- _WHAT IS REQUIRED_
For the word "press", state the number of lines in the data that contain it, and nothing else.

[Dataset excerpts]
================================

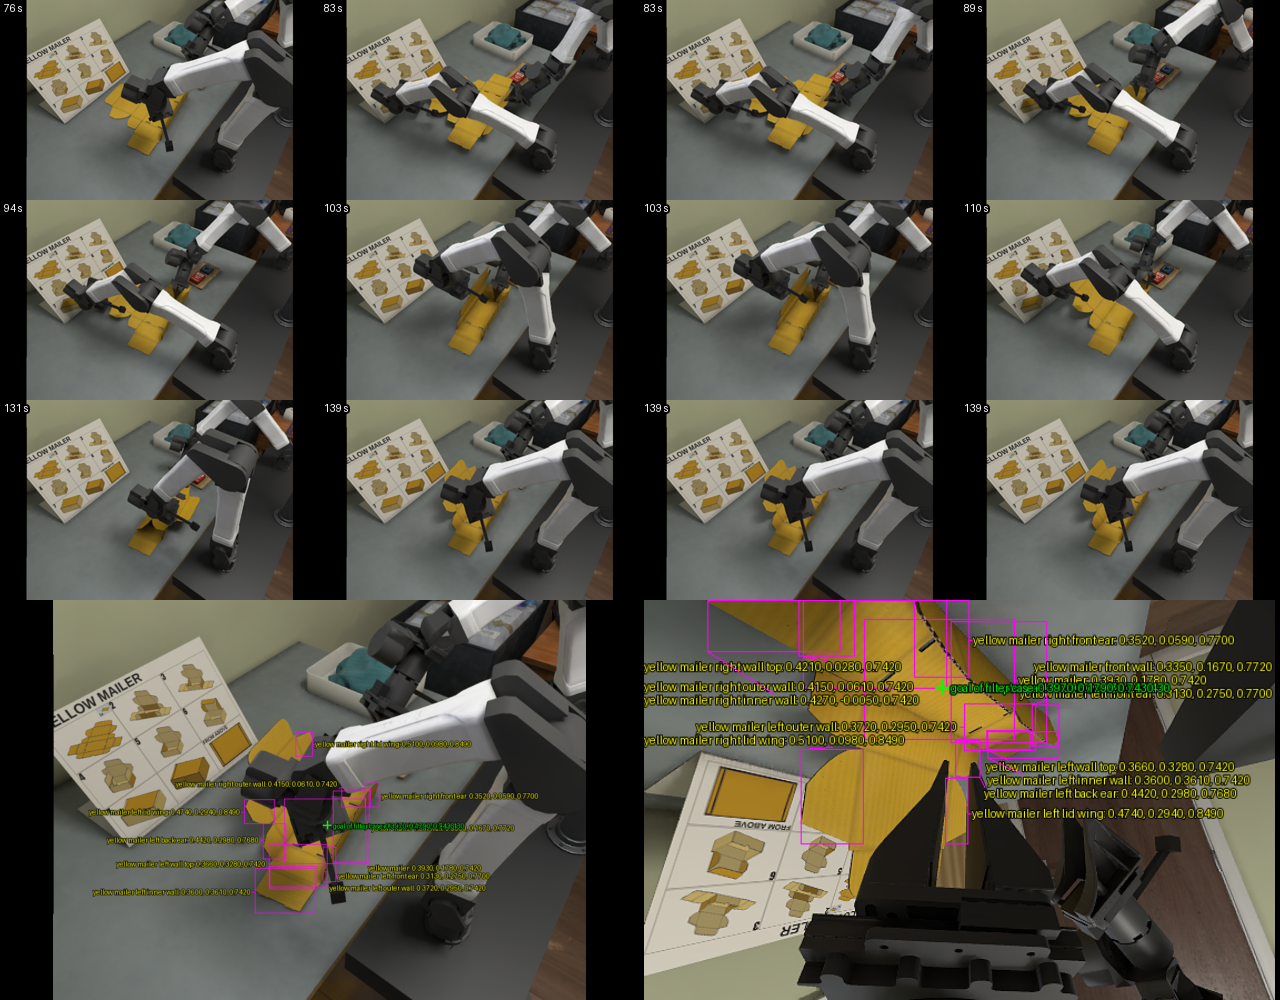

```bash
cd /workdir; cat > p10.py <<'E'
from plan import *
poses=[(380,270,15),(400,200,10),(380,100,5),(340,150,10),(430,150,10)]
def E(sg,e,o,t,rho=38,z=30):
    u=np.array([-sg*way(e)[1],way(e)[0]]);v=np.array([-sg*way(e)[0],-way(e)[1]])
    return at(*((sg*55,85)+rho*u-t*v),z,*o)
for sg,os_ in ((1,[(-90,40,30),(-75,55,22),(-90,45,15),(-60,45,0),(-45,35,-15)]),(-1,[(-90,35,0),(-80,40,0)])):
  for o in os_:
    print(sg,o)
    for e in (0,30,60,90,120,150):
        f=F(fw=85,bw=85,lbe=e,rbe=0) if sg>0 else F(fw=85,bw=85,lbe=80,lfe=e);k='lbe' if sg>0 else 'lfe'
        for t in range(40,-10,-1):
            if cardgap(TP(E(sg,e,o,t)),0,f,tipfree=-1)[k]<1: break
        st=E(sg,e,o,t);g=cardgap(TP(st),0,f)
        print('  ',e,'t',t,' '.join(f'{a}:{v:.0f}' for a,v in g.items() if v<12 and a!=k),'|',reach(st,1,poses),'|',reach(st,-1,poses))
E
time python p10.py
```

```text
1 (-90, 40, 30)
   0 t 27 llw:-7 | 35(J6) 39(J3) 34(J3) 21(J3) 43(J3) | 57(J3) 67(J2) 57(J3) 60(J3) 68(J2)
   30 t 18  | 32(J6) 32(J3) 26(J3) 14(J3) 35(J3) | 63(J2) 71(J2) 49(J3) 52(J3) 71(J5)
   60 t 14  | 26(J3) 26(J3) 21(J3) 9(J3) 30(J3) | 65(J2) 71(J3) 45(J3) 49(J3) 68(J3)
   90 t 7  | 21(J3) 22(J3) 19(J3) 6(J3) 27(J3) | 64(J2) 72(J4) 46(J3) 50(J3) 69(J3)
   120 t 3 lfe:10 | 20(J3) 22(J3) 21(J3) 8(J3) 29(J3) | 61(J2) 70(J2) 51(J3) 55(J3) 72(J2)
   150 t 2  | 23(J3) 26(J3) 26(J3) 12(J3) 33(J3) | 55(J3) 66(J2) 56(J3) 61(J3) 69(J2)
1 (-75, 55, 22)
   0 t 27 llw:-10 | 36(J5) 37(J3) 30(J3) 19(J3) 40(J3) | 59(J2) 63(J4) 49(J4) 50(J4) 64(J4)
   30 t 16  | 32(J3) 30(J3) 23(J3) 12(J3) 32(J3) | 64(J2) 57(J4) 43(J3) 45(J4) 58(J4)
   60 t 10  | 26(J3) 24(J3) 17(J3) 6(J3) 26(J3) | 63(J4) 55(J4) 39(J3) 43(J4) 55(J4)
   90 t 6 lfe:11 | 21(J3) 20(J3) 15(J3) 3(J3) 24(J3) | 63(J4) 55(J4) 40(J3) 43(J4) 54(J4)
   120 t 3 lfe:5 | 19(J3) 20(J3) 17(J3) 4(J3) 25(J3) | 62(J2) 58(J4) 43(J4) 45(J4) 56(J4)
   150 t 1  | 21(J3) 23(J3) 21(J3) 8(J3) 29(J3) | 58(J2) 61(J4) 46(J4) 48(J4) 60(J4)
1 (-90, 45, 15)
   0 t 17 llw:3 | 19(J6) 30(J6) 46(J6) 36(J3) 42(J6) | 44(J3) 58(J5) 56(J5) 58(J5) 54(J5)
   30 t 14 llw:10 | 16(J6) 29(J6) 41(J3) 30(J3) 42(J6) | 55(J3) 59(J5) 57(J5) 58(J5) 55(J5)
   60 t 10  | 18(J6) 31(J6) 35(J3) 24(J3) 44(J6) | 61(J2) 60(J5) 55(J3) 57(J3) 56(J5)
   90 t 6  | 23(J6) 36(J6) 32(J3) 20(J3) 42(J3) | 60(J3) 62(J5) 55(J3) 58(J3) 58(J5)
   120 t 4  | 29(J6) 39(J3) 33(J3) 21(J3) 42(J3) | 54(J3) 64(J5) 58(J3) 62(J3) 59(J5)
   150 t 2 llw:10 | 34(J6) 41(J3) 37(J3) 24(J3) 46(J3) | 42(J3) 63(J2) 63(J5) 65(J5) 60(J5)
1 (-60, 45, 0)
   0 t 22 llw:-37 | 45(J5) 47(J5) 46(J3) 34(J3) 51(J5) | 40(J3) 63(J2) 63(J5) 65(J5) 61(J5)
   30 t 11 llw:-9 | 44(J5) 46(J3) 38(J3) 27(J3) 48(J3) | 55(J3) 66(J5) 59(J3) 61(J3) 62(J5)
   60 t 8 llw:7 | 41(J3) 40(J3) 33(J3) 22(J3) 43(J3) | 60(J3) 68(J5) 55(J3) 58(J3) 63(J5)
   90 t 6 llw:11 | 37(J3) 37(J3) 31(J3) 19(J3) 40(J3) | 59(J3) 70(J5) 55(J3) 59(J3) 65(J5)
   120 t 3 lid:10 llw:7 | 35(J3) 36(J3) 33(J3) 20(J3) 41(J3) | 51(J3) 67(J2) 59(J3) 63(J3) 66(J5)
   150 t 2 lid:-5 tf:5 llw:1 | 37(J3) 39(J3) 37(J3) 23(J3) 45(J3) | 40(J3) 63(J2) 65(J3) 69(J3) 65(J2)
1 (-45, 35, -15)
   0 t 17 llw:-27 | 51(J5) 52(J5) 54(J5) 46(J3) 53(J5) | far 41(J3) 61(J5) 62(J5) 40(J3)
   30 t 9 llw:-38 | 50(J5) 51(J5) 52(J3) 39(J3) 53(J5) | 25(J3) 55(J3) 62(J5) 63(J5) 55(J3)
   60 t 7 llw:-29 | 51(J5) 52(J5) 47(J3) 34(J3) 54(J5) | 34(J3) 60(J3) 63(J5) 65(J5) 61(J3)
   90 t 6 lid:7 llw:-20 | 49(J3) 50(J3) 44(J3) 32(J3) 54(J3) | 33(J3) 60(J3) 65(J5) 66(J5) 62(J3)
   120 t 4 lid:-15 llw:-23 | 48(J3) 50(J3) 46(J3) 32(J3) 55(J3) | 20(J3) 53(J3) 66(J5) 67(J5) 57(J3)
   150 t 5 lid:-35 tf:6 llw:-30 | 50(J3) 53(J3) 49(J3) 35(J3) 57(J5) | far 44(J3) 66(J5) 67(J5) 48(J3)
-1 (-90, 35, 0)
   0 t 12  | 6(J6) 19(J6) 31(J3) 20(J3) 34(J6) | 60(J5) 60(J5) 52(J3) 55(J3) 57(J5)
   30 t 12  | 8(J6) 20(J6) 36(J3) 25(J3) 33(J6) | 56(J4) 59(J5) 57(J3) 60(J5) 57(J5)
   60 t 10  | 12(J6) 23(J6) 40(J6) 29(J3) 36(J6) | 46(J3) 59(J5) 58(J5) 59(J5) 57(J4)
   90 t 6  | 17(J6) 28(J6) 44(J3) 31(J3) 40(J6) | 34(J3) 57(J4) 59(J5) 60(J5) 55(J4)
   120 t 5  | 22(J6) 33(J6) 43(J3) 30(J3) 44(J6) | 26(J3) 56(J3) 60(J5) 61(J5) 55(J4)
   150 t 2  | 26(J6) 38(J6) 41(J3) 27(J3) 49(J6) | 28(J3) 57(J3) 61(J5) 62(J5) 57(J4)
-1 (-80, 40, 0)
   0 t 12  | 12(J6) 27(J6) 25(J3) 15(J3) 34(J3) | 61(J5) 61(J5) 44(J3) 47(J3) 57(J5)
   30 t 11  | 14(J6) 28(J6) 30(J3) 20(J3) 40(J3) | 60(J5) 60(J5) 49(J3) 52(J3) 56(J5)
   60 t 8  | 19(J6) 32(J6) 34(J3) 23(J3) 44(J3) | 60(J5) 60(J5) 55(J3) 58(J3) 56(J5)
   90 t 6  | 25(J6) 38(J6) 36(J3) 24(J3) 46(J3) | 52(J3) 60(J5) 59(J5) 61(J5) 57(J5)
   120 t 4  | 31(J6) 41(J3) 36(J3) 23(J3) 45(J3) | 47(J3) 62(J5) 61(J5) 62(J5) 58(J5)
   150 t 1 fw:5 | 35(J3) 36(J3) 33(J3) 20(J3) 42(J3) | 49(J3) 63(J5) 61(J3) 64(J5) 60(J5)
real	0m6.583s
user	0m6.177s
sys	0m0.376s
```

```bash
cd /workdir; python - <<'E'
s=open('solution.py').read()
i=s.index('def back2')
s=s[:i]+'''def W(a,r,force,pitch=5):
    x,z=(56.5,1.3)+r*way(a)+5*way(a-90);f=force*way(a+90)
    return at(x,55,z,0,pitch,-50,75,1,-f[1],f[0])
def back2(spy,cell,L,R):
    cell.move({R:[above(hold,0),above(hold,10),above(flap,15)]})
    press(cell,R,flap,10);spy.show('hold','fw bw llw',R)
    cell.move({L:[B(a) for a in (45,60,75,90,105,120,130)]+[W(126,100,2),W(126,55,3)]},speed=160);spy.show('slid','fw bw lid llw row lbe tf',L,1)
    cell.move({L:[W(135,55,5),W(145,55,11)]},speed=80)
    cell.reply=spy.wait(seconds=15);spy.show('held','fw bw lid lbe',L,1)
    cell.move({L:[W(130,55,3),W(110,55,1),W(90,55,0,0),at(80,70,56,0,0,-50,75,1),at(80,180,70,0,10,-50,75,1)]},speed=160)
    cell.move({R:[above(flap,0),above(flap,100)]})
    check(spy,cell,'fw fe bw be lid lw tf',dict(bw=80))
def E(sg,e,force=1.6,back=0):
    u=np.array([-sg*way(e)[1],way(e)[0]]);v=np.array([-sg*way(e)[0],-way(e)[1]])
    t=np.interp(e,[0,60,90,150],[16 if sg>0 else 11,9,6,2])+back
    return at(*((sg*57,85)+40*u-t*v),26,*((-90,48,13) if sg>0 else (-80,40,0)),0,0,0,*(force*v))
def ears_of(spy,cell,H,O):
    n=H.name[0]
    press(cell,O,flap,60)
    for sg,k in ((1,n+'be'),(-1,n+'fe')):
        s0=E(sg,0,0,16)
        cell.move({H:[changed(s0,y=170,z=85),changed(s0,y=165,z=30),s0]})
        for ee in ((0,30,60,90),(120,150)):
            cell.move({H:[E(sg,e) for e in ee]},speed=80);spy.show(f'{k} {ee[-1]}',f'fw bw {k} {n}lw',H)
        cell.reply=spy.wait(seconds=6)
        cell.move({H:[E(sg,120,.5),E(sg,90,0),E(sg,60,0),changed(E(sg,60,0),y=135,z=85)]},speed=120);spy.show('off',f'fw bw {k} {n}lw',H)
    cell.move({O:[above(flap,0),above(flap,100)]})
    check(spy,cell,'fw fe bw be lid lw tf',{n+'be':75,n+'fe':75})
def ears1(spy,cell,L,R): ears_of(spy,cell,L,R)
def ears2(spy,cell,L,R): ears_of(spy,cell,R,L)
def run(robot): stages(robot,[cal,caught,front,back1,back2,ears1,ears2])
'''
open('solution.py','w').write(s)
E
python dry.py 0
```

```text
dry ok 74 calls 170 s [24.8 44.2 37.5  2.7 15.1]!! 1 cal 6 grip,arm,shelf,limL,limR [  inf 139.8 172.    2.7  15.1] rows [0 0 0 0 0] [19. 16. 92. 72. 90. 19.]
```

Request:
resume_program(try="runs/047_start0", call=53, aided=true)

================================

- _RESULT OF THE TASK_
2